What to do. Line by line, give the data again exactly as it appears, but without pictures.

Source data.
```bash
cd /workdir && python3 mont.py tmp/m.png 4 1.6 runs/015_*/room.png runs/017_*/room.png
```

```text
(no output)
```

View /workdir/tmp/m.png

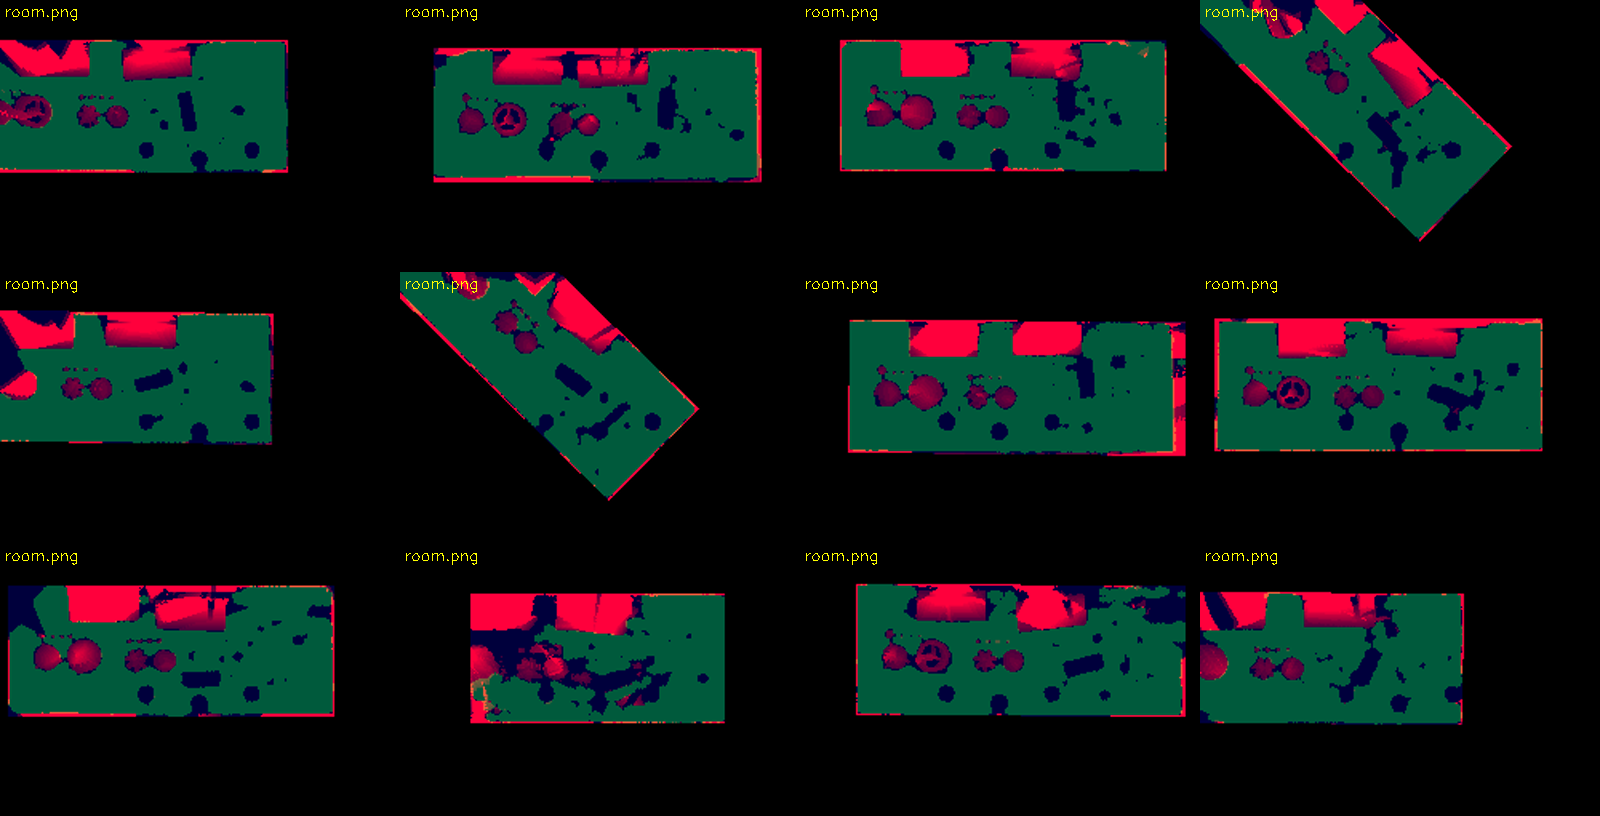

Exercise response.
```bash
cd /workdir && python3 mont.py tmp/m.png 4 1.6 runs/015_*/room.png runs/017_*/room.png
```

```text
(no output)
```

View /workdir/tmp/m.png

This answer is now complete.